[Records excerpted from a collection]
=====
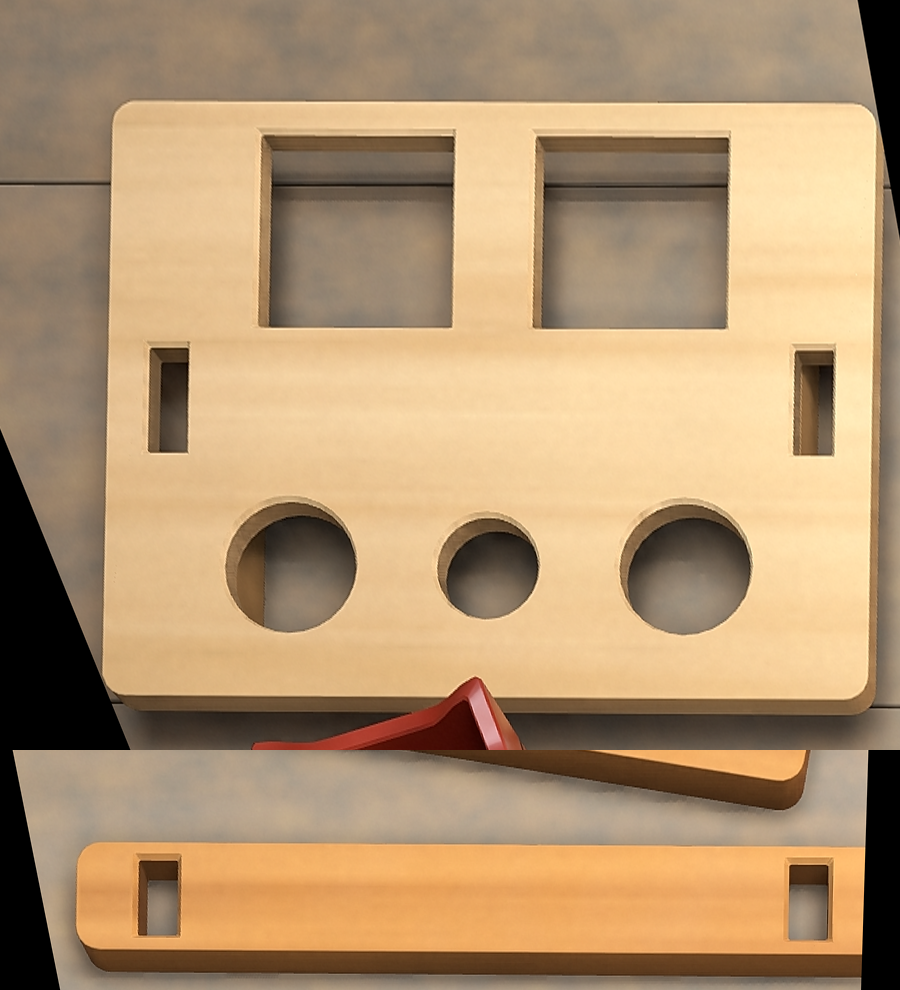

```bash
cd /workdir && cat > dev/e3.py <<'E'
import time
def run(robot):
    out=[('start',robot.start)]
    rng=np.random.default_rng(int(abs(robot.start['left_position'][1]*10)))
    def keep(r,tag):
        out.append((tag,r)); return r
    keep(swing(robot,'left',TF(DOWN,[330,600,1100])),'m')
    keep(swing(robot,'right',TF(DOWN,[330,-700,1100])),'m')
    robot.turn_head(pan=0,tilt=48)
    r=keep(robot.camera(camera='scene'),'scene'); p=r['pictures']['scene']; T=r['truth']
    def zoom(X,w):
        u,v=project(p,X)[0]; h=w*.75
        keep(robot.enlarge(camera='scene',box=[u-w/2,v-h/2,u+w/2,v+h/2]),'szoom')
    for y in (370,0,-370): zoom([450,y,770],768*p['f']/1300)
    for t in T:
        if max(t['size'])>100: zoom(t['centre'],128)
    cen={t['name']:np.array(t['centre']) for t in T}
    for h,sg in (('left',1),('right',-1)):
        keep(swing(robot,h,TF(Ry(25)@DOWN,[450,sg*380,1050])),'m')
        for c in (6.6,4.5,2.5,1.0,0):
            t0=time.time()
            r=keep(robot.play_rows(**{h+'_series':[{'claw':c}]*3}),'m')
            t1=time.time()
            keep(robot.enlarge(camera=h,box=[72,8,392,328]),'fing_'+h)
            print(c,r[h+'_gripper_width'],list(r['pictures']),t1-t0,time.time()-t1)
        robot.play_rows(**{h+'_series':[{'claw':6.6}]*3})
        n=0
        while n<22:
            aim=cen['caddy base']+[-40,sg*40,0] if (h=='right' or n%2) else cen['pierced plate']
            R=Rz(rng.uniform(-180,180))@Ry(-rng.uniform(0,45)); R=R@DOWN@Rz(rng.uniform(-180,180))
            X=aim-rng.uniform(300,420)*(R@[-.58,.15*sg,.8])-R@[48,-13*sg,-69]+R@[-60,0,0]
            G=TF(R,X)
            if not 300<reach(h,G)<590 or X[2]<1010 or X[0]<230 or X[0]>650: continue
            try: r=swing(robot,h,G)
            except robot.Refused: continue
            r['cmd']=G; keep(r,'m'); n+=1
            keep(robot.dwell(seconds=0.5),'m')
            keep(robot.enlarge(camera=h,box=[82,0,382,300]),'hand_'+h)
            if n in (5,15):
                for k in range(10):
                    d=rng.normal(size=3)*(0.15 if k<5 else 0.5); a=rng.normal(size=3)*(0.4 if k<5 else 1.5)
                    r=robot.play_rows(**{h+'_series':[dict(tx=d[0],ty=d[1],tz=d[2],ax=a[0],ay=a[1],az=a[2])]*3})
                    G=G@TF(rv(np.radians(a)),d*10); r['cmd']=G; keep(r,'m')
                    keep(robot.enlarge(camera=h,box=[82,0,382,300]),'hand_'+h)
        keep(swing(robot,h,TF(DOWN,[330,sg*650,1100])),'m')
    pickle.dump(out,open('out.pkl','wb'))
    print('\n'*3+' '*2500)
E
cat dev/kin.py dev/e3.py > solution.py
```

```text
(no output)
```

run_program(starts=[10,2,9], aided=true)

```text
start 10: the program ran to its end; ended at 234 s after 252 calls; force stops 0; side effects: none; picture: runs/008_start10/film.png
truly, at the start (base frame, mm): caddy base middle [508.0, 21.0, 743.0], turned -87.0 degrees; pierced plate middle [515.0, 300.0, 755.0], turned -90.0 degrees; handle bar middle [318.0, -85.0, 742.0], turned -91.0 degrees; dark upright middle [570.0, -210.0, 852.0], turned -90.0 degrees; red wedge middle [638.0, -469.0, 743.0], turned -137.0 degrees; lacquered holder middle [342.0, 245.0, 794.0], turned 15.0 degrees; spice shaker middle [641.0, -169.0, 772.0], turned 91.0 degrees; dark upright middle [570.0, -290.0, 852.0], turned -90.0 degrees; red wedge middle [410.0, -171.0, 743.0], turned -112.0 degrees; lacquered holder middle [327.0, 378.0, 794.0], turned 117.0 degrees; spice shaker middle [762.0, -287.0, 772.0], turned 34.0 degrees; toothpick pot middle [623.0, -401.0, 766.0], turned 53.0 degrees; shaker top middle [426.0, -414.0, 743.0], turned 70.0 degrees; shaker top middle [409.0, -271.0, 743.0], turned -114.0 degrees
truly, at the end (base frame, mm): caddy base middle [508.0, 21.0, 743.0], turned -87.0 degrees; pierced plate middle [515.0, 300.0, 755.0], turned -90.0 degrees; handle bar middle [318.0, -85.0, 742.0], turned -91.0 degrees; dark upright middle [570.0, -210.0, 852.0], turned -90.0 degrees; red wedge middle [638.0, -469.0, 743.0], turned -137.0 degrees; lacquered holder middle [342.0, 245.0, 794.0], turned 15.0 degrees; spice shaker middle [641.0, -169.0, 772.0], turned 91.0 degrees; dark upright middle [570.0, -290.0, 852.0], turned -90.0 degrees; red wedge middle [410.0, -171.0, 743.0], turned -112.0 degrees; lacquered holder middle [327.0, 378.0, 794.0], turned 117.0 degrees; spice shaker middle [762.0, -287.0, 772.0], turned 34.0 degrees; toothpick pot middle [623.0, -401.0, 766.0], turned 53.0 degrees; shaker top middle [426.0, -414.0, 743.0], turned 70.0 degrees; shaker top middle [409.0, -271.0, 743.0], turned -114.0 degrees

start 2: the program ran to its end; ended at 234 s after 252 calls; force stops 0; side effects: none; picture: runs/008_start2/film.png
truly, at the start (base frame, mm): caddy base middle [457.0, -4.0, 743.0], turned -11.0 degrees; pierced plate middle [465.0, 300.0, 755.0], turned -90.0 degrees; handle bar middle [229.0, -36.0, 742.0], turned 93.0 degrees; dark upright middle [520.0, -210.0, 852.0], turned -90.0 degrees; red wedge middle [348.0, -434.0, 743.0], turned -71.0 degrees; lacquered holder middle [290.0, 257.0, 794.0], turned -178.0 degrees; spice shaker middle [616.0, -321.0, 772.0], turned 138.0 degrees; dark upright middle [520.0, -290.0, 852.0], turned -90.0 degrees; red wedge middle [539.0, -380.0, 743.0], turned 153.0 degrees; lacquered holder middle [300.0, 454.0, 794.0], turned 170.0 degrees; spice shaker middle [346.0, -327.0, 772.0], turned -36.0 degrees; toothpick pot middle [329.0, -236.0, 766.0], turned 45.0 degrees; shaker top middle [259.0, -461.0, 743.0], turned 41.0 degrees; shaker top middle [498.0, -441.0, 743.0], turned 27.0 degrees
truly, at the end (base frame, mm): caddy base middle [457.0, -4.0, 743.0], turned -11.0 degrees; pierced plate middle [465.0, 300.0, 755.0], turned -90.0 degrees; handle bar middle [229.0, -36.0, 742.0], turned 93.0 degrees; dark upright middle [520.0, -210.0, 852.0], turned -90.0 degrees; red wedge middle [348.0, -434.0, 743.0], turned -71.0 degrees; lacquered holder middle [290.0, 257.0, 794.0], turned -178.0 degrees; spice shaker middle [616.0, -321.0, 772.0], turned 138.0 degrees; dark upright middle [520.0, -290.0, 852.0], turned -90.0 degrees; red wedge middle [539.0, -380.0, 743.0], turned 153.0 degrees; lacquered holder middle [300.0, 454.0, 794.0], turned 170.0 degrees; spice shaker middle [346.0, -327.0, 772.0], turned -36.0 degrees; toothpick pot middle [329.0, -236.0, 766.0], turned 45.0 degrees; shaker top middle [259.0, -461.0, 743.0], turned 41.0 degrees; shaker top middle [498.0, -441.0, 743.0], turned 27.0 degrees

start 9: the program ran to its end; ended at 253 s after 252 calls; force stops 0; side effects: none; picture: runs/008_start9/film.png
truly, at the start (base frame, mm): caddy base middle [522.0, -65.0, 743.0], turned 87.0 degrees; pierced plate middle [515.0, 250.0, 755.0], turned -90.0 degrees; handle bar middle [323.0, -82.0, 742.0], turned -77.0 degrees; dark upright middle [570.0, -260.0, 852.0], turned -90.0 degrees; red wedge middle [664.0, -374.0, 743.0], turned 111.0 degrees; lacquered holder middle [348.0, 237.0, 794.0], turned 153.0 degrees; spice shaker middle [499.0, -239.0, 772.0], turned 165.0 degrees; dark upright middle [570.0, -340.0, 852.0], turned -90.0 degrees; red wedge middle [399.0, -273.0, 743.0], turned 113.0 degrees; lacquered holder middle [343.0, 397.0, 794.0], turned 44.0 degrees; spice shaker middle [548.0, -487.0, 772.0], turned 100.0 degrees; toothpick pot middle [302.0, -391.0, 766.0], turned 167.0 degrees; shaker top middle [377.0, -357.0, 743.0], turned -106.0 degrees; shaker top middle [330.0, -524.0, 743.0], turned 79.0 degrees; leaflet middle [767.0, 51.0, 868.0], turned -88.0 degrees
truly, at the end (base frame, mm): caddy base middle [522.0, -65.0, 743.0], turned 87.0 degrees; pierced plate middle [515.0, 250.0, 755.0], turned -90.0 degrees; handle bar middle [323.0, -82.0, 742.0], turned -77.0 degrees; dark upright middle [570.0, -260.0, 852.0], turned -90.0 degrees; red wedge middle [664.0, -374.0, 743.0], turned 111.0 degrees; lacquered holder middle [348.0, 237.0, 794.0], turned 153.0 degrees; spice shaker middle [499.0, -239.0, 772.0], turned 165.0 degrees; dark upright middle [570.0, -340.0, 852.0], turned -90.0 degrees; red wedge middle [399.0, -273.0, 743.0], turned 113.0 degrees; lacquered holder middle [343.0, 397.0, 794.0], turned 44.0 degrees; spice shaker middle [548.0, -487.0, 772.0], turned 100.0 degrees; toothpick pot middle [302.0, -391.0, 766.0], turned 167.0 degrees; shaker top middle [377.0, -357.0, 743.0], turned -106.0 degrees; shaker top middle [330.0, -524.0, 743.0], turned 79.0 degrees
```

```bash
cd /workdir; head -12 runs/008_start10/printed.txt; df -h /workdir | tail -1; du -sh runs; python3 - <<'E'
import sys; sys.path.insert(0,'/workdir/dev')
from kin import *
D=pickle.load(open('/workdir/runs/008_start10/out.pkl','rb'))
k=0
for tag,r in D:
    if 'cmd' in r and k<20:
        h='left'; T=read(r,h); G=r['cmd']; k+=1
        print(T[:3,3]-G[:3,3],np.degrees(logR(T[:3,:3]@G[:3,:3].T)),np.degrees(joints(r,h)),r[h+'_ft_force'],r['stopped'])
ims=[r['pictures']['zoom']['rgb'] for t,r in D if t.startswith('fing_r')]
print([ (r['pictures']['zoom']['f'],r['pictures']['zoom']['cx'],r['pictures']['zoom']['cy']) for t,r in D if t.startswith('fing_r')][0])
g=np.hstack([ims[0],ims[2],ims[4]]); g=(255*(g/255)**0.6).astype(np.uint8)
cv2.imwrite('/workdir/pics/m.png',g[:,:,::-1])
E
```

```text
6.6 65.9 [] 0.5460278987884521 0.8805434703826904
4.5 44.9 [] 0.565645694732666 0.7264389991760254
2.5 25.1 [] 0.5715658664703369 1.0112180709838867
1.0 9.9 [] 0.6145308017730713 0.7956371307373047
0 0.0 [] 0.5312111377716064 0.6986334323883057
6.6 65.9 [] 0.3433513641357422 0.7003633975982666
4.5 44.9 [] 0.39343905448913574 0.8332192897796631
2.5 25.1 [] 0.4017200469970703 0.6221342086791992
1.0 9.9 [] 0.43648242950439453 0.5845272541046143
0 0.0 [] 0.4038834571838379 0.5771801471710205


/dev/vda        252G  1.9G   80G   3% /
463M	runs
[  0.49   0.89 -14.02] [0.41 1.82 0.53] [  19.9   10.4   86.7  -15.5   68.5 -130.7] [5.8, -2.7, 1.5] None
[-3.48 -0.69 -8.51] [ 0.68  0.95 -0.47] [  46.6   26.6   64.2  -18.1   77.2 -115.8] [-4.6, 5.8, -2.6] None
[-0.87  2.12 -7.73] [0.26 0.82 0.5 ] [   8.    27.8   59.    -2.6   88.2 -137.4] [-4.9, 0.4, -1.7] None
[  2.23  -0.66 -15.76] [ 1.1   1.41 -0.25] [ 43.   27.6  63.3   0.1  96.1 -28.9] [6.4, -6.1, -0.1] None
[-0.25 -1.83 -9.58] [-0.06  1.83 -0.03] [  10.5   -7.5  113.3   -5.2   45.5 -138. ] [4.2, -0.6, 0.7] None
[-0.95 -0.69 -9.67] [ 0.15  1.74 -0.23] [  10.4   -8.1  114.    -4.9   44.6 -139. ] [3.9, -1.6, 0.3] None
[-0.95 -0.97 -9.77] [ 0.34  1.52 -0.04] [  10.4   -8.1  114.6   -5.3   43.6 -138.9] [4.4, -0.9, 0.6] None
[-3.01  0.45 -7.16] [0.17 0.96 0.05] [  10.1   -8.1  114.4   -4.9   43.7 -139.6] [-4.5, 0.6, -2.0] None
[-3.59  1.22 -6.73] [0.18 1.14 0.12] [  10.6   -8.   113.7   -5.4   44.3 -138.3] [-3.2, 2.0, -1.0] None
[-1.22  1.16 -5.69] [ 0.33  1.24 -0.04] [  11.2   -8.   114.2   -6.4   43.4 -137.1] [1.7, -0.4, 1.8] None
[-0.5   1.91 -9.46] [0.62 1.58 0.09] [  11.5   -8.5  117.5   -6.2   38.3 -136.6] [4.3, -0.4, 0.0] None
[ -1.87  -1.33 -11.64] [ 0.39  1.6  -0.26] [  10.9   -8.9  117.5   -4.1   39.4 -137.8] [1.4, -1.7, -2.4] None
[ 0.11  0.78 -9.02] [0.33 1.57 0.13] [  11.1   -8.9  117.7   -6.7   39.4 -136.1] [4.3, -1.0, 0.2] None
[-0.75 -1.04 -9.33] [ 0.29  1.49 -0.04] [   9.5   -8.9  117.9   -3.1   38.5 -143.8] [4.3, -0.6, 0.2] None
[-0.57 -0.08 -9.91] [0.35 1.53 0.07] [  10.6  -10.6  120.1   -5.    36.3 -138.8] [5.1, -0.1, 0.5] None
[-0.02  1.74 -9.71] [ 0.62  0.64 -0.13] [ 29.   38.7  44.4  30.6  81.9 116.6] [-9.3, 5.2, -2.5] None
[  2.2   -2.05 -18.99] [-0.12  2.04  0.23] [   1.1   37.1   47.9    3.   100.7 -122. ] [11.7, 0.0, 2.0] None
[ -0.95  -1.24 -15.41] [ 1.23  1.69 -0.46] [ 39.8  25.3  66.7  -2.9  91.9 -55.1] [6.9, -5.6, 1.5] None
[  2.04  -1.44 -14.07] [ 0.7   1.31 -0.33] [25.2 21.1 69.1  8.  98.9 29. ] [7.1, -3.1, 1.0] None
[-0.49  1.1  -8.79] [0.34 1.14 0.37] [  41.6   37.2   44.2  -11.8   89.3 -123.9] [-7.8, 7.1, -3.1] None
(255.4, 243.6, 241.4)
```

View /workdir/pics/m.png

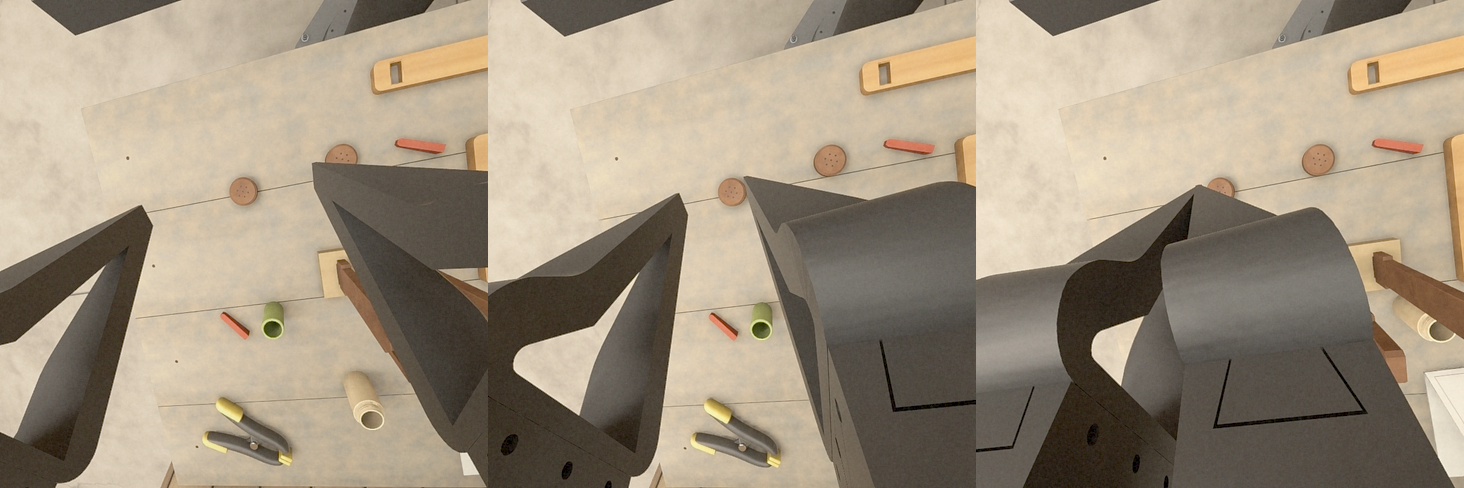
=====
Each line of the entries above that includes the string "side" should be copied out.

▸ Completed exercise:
start 10: the program ran to its end; ended at 234 s after 252 calls; force stops 0; side effects: none; picture: runs/008_start10/film.png
start 2: the program ran to its end; ended at 234 s after 252 calls; force stops 0; side effects: none; picture: runs/008_start2/film.png
start 9: the program ran to its end; ended at 253 s after 252 calls; force stops 0; side effects: none; picture: runs/008_start9/film.png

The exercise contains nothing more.